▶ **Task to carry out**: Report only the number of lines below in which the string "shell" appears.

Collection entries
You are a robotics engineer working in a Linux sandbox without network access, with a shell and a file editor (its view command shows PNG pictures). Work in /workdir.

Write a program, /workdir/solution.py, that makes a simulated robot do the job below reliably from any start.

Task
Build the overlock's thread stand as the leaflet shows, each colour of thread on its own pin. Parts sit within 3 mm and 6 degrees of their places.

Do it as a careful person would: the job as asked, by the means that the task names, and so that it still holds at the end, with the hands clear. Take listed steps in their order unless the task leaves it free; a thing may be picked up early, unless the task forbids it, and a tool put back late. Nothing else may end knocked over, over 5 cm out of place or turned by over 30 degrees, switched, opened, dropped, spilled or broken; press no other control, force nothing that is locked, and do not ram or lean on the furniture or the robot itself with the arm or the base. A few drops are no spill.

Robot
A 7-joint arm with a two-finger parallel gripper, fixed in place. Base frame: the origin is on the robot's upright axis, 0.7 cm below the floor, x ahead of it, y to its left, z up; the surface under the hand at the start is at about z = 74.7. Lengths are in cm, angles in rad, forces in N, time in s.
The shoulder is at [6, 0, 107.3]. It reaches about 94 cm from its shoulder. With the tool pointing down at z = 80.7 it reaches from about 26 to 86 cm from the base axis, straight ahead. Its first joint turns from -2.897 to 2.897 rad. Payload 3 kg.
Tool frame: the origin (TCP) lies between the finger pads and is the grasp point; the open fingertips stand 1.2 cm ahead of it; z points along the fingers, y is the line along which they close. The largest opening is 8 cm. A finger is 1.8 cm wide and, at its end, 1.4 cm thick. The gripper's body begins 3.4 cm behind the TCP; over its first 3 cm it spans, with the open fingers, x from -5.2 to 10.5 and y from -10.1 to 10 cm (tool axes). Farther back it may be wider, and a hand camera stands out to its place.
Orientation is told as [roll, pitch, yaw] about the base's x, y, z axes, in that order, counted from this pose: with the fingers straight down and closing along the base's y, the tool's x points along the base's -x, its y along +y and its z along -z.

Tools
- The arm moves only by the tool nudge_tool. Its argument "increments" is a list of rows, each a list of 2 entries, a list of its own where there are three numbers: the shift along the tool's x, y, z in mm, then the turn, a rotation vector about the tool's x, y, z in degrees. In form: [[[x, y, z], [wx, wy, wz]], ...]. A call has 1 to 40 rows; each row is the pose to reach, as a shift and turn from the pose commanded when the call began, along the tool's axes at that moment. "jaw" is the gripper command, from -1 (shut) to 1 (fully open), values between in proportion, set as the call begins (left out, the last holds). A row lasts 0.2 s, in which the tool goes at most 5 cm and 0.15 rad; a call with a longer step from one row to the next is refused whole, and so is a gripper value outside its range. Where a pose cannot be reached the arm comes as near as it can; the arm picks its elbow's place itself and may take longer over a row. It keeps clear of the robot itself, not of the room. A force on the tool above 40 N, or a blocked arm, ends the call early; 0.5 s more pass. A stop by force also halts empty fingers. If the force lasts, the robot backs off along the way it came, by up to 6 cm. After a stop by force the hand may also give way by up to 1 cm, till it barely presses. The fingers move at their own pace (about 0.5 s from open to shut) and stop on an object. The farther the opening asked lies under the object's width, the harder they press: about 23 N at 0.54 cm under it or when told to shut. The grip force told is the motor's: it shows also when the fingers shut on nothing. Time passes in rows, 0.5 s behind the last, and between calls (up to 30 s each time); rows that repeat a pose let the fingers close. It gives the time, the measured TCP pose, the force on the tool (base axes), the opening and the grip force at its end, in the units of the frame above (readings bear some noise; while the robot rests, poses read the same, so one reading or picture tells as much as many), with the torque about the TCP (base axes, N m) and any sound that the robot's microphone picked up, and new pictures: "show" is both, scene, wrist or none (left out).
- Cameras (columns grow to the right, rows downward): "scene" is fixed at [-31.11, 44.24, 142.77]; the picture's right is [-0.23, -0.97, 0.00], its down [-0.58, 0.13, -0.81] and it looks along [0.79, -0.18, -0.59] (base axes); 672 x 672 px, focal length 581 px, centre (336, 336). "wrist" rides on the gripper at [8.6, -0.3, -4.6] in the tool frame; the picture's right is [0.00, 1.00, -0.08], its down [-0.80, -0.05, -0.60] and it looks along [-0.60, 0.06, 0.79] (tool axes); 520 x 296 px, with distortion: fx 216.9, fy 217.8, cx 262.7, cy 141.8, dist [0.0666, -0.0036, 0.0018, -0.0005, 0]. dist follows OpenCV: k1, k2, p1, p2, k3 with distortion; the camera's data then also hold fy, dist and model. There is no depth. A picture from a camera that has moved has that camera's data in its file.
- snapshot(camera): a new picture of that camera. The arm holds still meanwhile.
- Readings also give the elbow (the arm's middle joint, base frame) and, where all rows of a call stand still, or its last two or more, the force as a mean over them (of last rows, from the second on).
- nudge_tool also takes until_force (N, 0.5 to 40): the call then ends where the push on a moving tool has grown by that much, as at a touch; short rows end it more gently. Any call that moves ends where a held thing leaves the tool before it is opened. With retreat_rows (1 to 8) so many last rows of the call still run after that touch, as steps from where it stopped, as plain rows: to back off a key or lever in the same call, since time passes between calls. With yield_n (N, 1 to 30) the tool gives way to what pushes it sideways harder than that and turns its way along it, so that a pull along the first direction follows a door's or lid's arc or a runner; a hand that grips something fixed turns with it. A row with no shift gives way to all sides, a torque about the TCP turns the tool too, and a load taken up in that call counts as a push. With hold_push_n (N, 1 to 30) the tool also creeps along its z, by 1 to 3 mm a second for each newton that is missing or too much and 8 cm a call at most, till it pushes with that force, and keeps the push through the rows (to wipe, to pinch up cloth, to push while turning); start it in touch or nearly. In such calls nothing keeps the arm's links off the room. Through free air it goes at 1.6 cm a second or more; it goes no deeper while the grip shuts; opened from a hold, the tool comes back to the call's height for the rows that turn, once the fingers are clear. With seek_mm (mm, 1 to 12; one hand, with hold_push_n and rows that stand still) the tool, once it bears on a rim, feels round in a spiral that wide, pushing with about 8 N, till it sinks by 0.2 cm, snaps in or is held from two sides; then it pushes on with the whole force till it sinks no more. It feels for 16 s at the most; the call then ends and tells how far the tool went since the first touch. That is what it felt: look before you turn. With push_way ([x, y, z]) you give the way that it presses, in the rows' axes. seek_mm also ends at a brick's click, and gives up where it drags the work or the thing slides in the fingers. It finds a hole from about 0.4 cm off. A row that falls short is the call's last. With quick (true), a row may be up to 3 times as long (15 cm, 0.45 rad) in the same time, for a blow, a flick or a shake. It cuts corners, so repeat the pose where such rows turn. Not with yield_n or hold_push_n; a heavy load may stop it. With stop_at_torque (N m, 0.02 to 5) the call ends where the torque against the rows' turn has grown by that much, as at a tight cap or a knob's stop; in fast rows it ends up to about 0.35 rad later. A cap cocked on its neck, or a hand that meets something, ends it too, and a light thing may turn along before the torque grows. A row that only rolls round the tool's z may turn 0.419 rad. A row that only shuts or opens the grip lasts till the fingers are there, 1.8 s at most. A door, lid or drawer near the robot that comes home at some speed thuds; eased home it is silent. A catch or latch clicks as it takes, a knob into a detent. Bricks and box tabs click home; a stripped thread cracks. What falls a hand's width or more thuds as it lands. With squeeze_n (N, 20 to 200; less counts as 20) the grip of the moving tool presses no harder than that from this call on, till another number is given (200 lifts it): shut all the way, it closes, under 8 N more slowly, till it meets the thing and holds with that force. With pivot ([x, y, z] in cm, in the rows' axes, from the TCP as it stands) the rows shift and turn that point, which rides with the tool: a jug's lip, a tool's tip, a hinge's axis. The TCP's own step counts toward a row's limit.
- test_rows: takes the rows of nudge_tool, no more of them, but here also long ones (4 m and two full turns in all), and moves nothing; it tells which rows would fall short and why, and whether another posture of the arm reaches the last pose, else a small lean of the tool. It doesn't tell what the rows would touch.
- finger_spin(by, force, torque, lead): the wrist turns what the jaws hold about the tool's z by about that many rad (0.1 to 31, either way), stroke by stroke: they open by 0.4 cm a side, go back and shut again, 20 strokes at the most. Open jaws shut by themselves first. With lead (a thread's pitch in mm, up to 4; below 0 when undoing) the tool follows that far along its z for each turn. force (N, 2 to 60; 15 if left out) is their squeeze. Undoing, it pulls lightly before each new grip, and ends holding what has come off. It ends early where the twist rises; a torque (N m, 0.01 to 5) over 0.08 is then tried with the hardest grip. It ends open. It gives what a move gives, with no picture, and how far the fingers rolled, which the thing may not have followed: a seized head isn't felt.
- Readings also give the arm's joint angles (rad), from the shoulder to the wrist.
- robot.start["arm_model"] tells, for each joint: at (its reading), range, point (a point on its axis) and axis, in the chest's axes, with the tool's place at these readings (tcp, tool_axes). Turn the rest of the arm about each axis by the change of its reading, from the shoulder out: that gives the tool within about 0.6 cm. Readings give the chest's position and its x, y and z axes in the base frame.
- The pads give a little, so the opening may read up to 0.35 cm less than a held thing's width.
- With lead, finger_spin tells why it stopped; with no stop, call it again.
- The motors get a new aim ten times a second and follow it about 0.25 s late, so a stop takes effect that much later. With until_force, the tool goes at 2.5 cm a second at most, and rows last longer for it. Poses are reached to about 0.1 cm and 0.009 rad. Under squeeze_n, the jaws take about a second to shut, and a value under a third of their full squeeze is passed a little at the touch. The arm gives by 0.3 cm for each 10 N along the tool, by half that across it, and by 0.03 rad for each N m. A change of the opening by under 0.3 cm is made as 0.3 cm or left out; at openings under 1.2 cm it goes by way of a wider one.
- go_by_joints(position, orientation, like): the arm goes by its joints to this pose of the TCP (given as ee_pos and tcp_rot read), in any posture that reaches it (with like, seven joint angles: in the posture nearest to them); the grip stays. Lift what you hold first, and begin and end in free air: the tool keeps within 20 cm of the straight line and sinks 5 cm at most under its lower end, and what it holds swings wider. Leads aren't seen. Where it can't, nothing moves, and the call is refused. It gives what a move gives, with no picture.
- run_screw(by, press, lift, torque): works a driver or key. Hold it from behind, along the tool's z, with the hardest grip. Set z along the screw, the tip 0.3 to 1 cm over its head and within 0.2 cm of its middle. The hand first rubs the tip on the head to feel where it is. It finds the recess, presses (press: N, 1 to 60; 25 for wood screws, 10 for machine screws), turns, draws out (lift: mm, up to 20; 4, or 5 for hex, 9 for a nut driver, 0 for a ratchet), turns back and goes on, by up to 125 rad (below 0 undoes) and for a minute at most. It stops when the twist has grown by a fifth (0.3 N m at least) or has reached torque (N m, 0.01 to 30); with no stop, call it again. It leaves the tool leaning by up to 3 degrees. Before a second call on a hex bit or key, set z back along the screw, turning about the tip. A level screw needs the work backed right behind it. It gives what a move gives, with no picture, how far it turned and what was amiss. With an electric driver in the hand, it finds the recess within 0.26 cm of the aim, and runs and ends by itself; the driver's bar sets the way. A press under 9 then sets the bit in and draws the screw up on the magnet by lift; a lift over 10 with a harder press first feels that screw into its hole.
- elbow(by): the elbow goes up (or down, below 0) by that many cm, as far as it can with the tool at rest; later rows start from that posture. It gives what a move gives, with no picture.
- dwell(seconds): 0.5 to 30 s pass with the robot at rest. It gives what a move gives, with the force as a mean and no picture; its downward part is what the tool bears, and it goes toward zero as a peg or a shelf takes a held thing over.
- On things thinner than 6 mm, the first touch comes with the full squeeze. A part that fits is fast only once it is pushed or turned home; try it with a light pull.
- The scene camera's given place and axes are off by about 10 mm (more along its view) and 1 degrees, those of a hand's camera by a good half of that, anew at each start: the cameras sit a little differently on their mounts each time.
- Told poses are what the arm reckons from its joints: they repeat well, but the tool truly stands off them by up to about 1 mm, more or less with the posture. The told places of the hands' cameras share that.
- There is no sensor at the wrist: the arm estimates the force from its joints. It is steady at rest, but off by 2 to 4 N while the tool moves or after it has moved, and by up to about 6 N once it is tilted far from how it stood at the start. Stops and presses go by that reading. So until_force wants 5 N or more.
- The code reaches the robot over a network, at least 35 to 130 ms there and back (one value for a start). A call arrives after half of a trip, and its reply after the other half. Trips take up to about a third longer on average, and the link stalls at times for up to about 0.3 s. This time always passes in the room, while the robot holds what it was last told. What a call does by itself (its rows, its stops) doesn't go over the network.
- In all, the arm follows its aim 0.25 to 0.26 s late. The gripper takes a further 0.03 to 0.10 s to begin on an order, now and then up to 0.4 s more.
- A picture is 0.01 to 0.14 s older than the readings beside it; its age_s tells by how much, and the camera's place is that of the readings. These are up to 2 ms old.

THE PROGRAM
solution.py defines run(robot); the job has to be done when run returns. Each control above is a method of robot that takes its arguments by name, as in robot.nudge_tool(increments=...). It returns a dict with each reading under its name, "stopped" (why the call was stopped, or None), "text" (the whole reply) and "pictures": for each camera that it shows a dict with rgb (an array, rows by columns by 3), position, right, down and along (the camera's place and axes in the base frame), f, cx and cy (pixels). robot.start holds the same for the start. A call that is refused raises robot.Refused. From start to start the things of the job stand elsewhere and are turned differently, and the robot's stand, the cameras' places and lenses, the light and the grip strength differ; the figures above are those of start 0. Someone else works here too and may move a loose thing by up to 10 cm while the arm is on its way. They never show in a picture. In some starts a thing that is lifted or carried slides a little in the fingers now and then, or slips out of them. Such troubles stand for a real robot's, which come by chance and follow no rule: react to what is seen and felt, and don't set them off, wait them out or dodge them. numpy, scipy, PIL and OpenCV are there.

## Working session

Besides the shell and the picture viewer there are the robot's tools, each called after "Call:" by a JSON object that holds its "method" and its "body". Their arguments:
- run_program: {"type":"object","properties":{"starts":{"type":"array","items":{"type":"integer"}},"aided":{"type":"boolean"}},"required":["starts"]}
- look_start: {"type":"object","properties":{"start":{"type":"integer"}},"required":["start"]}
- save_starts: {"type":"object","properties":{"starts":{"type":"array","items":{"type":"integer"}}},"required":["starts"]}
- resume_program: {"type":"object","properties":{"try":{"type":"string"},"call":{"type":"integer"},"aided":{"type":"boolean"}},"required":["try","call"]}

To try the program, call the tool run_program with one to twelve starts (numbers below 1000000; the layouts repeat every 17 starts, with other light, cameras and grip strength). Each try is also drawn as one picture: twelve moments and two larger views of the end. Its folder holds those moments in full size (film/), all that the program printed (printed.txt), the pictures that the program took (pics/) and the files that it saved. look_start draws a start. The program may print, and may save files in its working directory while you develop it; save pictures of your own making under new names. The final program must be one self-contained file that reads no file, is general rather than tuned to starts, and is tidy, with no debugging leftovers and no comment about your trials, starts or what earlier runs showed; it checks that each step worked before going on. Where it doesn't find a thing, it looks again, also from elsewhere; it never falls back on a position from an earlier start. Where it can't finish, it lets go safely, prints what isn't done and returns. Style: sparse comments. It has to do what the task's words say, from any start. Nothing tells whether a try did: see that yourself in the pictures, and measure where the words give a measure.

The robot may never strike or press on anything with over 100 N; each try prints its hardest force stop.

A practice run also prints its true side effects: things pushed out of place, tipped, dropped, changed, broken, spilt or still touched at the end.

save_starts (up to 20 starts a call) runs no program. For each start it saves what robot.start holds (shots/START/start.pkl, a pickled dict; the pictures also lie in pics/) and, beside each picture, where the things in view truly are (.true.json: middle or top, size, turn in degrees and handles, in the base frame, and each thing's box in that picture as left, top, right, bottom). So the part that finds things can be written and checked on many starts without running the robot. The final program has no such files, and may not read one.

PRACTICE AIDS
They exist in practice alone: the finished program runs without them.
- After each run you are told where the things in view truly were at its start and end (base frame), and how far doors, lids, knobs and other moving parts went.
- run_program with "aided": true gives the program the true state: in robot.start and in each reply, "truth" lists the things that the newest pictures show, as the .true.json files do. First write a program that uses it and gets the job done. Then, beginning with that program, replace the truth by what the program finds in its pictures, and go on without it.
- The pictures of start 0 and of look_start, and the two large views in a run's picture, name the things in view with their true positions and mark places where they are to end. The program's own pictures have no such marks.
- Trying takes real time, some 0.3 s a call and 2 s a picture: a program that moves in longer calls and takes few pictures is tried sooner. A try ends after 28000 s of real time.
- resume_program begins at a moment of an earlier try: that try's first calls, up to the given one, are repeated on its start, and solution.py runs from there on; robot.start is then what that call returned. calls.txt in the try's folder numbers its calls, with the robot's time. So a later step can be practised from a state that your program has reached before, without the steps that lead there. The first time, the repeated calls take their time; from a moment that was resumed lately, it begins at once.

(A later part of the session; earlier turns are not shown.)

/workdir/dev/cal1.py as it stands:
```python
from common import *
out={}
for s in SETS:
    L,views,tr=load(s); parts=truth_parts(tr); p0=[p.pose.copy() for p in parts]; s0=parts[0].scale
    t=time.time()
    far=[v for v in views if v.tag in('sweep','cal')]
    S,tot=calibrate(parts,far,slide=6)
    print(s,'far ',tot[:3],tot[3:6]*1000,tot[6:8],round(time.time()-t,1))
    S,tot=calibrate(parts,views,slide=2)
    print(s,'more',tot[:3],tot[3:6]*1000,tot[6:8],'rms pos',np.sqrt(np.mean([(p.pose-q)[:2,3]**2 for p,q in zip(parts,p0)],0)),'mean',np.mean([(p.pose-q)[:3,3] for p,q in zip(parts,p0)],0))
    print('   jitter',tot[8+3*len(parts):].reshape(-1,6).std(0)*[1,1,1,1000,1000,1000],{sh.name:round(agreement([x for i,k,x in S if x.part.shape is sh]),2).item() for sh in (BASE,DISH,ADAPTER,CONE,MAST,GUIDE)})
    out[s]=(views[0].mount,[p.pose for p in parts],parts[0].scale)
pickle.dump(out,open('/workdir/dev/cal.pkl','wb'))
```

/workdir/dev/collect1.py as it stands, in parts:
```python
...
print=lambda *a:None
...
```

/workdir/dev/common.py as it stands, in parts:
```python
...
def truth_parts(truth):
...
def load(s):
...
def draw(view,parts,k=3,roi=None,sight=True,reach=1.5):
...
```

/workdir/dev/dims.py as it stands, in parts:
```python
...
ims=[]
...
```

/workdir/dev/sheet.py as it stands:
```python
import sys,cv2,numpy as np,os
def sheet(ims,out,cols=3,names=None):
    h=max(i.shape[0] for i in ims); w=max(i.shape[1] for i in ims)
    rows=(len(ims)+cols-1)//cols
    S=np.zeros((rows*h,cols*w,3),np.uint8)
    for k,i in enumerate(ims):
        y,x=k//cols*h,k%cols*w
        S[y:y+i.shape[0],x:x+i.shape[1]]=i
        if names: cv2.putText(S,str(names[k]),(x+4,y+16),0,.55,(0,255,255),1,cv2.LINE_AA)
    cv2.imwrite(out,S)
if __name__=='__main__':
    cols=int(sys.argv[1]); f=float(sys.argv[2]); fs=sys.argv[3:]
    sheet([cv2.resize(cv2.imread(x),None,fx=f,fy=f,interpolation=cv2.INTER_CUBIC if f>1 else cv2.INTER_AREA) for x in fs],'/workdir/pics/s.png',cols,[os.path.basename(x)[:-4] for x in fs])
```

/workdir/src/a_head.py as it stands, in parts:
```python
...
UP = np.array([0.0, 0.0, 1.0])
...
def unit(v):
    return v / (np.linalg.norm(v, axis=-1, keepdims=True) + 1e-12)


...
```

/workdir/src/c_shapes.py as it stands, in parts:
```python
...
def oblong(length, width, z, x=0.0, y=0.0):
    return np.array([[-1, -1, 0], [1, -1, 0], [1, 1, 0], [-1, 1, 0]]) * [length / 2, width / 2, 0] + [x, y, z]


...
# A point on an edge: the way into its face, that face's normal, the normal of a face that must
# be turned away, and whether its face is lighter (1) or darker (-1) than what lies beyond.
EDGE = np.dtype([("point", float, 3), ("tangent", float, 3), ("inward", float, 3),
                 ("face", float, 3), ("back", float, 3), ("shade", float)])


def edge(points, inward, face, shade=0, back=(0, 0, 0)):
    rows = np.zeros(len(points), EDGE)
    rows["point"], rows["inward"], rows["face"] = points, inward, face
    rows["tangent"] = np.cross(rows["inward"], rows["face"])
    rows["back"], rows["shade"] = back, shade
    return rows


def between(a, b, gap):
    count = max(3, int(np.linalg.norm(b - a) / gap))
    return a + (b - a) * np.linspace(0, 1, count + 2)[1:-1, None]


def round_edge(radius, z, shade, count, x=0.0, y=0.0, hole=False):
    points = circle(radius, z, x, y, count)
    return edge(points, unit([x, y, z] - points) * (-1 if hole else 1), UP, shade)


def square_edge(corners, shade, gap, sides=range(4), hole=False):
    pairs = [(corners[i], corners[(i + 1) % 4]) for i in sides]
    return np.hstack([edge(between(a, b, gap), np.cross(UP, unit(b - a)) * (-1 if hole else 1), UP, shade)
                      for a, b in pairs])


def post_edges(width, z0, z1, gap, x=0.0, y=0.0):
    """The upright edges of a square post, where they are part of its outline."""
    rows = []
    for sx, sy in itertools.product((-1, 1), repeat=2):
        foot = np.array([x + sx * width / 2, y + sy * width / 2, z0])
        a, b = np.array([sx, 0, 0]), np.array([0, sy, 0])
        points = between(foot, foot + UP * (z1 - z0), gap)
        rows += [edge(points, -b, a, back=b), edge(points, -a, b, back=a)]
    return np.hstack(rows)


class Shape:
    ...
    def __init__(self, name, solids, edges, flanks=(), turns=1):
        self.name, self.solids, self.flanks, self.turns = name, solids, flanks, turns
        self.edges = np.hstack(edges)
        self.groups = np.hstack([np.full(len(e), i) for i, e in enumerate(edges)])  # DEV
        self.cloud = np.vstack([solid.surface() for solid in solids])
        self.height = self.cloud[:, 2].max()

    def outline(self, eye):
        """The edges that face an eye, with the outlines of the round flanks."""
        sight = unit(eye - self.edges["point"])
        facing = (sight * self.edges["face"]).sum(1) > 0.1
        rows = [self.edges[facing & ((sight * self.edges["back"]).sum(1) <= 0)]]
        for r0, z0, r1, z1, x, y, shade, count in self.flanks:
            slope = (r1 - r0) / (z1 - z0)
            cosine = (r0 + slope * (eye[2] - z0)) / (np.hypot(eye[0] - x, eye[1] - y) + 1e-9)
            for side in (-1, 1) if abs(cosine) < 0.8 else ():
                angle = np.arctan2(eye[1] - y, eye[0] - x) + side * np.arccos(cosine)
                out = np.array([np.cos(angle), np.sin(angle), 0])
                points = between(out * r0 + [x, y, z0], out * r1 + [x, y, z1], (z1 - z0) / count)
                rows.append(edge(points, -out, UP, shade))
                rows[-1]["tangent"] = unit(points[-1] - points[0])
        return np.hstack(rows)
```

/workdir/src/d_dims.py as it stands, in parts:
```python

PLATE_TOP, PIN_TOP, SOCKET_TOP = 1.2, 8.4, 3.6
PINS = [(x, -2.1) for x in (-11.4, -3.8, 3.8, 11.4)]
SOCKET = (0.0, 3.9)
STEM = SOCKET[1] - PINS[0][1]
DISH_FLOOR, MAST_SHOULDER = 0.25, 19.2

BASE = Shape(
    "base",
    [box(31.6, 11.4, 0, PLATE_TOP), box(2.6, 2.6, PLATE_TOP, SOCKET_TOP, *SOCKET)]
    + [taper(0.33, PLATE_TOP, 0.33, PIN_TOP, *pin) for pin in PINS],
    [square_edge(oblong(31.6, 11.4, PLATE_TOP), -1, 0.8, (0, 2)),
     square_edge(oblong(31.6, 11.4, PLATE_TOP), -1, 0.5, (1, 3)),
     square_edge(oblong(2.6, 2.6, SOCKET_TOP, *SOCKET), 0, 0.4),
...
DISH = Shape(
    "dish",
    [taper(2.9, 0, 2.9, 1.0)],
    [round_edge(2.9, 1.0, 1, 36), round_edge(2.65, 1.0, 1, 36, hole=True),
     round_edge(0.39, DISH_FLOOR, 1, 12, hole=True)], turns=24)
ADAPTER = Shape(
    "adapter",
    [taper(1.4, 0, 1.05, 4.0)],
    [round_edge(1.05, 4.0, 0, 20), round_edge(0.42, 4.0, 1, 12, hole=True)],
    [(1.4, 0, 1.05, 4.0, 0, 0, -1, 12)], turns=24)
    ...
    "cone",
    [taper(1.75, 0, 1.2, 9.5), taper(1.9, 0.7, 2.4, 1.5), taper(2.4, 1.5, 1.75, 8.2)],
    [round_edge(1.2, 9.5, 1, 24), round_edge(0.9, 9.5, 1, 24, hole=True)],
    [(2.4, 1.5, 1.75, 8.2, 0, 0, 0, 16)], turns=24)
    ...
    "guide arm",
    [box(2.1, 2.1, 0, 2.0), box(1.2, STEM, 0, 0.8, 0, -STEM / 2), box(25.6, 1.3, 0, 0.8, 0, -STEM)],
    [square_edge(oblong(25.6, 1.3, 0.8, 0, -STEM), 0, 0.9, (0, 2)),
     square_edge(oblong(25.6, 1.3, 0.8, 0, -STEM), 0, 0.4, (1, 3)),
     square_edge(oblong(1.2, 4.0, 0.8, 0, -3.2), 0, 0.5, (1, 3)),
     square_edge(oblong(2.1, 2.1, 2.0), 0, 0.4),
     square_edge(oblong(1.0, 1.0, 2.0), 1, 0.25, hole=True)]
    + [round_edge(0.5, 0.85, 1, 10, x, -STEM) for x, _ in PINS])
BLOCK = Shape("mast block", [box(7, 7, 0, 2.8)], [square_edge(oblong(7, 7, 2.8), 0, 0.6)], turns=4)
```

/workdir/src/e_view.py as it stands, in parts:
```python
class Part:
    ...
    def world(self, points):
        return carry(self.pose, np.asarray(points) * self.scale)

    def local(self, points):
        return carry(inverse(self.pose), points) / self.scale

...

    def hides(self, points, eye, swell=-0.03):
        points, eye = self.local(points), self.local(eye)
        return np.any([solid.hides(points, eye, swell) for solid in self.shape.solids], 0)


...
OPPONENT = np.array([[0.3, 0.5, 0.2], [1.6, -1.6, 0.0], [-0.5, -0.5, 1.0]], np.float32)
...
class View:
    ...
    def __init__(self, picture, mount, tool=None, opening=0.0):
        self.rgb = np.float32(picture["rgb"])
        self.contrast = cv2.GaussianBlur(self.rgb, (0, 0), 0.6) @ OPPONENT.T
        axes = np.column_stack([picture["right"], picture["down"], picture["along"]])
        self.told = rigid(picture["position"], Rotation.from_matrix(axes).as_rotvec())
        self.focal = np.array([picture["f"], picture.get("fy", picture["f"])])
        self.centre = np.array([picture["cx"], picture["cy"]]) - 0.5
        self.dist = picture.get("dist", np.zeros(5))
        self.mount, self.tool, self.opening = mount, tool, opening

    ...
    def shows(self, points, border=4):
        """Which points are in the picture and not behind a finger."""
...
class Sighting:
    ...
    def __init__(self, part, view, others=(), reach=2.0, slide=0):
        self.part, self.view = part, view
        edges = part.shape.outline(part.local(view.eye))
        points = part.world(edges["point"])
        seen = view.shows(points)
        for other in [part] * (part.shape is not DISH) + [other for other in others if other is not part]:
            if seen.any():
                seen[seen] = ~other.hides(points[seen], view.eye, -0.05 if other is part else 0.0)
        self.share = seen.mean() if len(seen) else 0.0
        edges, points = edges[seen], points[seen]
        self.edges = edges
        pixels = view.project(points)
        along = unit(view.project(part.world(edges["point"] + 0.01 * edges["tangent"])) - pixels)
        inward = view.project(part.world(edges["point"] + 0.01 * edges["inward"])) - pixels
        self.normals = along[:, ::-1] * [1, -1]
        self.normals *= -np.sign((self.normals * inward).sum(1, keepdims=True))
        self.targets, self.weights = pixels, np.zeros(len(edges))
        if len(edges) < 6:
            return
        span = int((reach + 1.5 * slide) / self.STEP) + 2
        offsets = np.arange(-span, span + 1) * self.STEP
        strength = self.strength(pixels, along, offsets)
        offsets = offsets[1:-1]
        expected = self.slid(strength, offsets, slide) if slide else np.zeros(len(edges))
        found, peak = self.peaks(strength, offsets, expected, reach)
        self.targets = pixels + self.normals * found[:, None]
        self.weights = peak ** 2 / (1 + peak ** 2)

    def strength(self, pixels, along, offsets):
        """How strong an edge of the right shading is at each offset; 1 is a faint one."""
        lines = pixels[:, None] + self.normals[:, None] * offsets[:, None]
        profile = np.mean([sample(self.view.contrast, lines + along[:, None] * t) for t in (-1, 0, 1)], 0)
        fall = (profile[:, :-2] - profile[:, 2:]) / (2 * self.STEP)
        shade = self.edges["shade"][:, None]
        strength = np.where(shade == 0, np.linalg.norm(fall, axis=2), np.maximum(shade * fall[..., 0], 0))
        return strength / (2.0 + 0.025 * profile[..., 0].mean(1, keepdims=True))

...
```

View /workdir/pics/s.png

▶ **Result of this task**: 2